If you're looking to fish the Florida Keys, the Everglades or Lake Okeechobee, you'll likely be faced with the choice of Miami International or Fort Lauderdale. Normally, it's cheaper to fly into Fort Lauderdale, but Miami is closer to the fishing action in the Keys.

Another popular freshwater hotspot is Lake Kissimmee. Many people who go here might first look at flying into Orlando International. We'd advise against that if you want to avoid tourists, since this is where everyone flies in to for Walt Disney World.

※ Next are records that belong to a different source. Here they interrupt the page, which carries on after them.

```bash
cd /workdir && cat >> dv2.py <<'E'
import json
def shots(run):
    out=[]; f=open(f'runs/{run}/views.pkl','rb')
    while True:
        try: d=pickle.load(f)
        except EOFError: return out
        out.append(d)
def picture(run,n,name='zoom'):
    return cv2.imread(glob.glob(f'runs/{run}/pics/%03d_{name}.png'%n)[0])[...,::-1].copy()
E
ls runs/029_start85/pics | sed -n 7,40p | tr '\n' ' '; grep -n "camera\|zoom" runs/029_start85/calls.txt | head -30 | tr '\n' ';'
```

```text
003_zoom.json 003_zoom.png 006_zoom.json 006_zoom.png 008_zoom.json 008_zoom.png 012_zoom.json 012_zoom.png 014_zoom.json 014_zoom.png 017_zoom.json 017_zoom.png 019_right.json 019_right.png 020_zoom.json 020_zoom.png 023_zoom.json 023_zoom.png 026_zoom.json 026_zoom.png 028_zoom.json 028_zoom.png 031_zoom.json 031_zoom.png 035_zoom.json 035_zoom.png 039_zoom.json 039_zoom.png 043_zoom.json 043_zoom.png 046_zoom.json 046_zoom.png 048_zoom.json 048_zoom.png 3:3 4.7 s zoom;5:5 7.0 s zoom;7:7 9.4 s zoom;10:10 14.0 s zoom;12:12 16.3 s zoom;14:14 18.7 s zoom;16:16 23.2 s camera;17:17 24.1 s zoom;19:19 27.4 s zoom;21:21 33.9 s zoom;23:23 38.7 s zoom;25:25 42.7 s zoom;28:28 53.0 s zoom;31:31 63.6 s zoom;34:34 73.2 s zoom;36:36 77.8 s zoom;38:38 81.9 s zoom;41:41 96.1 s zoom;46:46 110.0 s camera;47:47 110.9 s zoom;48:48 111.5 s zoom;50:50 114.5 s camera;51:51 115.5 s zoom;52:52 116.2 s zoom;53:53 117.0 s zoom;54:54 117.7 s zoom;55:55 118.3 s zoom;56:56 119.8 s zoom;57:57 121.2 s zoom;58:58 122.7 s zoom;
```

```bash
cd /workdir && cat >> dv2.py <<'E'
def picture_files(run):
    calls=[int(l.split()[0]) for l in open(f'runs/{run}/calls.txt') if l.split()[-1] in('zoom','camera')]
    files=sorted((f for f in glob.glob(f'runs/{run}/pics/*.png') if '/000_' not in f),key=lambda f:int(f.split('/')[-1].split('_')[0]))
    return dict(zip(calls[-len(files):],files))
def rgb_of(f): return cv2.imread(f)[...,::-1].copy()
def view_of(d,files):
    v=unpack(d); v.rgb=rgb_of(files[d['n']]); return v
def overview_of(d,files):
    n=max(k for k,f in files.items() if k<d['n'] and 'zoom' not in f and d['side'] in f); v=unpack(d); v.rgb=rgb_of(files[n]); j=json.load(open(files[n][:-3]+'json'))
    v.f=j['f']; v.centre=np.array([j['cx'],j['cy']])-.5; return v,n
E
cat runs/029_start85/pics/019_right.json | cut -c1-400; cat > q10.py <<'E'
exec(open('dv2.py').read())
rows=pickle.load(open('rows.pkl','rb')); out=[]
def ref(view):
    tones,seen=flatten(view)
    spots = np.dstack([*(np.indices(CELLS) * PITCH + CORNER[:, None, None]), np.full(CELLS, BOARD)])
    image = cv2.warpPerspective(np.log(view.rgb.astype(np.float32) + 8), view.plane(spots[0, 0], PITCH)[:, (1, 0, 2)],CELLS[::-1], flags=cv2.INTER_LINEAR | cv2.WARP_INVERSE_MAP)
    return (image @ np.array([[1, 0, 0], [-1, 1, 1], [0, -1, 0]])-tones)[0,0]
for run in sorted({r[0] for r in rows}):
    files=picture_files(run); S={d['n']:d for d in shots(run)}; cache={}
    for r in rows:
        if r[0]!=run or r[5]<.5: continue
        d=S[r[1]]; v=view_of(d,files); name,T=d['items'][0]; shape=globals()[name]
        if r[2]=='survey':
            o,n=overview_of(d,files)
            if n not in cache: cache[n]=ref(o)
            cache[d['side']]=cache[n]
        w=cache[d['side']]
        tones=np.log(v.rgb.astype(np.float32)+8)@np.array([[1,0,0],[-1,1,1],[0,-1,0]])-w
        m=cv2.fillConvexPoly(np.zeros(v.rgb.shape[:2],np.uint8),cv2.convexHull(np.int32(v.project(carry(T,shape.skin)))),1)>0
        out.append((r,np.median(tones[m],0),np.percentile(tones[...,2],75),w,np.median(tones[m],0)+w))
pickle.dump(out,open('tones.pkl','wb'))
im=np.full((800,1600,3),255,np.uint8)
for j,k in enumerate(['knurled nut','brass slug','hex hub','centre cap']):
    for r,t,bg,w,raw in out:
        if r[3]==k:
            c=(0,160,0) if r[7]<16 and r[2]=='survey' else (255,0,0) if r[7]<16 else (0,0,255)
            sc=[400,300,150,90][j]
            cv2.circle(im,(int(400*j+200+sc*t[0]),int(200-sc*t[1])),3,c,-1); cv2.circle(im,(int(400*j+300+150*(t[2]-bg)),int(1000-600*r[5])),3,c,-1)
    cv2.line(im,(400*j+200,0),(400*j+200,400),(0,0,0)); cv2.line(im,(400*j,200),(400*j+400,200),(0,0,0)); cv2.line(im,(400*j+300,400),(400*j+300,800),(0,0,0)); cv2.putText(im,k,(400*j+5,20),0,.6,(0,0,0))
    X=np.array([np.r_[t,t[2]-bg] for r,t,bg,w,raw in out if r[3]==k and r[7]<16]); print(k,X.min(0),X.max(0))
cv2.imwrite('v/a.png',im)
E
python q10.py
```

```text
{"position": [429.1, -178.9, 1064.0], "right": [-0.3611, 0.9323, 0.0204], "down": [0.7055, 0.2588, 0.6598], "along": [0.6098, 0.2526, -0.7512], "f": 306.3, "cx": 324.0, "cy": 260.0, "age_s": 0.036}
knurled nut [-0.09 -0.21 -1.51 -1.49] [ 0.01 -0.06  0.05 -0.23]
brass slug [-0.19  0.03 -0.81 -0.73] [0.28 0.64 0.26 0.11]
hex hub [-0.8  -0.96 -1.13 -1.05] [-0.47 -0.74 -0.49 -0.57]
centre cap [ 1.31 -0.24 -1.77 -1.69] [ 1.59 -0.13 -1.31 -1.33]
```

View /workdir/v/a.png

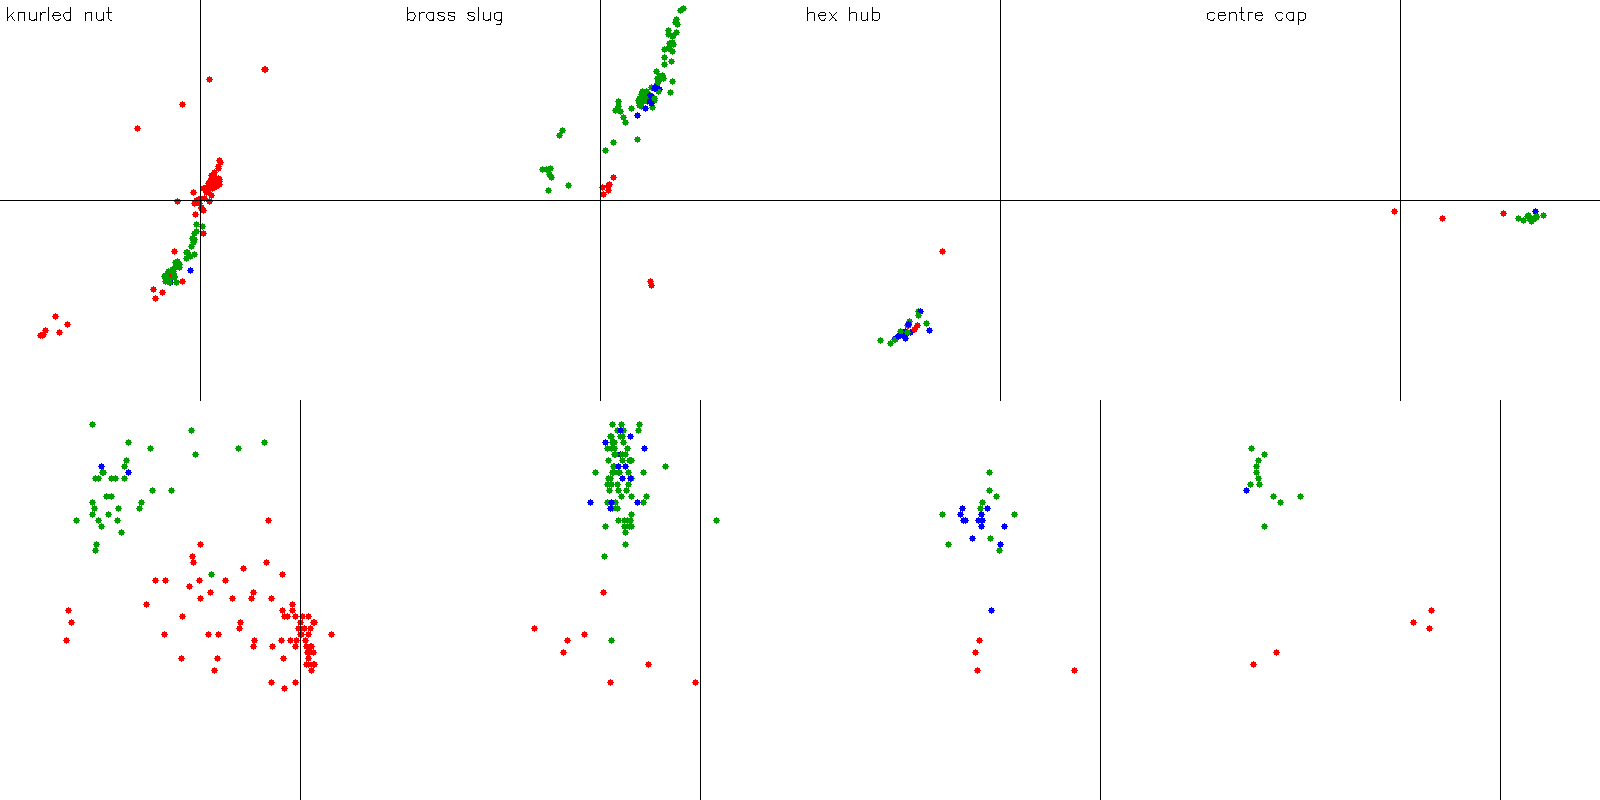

Instead, consider Orlando Melbourne, which is a smaller airport that generally costs less to fly into, and it has better reviews for service.

Towns to Stay

Getting away from the tourists in Florida is easier said than done, especially in the popular fishing areas. If you're fishing Lake Okeechobee, check out the smaller communities of Lakeport or Clewiston. These areas have fewer lodging options, but they're also usually cheaper and quieter than Okeechobee.

For the Lake Kissimmee area, options on hotels are fewer right near the lake. You'll probably be looking at staying in the Lake Wales area or renting a cabin or cottage somewhere closer. There are also campgrounds in the area, so taking or renting an RV is an option. Lake Kissimmee State Park is one popular camping location.

If you're fishing the Keys, it's again hard to avoid tourists. You could consider staying in Homestead, Florida, about a 20-mile drive from Key Largo. It'll save you a little bit of money if you don't mind driving.

Two other popular fishing destinations in the Keys are Marathon and Islamorada. There is no shortage of fishing charters in either.

In the north Florida panhandle, check out some of the small towns like Destin and Seaside between Pensacola and Tallahassee for plenty of charters, but fewer tourists than other coastal areas of Florida.

One of the difficult things about the Tampa or Miami areas is finding places not overrun with people already. South of Tampa check out the Venice or Gasparilla Island areas where there are plenty of fishing guides willing to take you out for a half or full day of fishing, but slightly less tourists.

The eastern coast poses a real challenge to get away from people, but check out Vero Beach between Melbourne and Palm Beach as an option near Miami.

As an added tip, when finding a place to stay, don't be afraid to look beyond hotels and check rental sites like Airbnb, especially if you're bringing a group of friends. The initial price of renting a home for a week can seem pricey at first, but if you split it four or more ways, you might find you'll be able to extend the length of your stay.